ABSTRACT

There has been a surge of interest recently in matters pertaining to ethical issues within the analytic and psychotherapeutic professions. No doubt this interest has been activated in part by increased calls for accountability in the helping professions from the general public, by steps taken towards voluntary and now towards statutory registration of psychotherapists, by ethical questions relating to genetic and foetal research that have raised awareness of ethical issues generally, and by an increasing number of ethics complaints brought against practitioners. But I suspect that these reasons alone do not account for what amounts to a radical change in focus and interest in ethics matters. The expectation that high ethical standards be consistently maintained in clinical practice has been a principle enshrined in the Constitution and Code of Ethics of the International Association for Analytical Psychology (IAAP). Recently, the IAAP has devoted considerable organisational time and energy to improving and updating its ethics provisions. But however much we require at the institutional level that ethics be taken as a core value, and rightly insist on the principle of high ethical standards for our profession, we have not really worked out a depth psychological understanding of this core value.

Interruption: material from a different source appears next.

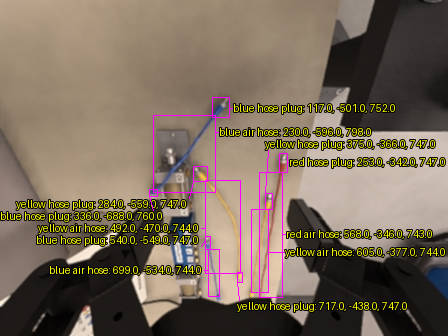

There has been little attempt to locate and understand the ethical attitude as an intrinsic component of the self, or, indeed, to locate the ethical attitude as an intrinsic component of the analytic attitude, which seeks to protect the development of the self and of that so intimate of relationships, between patient and analyst. Indeed, rather curiously and with some notable exceptions, ethics does not receive much exposure, if any, in our training curricula, and even less do theories about the origins and functioning of an ethical capacity or attitude in human beings appear in analytic literature. This chapter will attempt to make a contribution to this needed enquiry.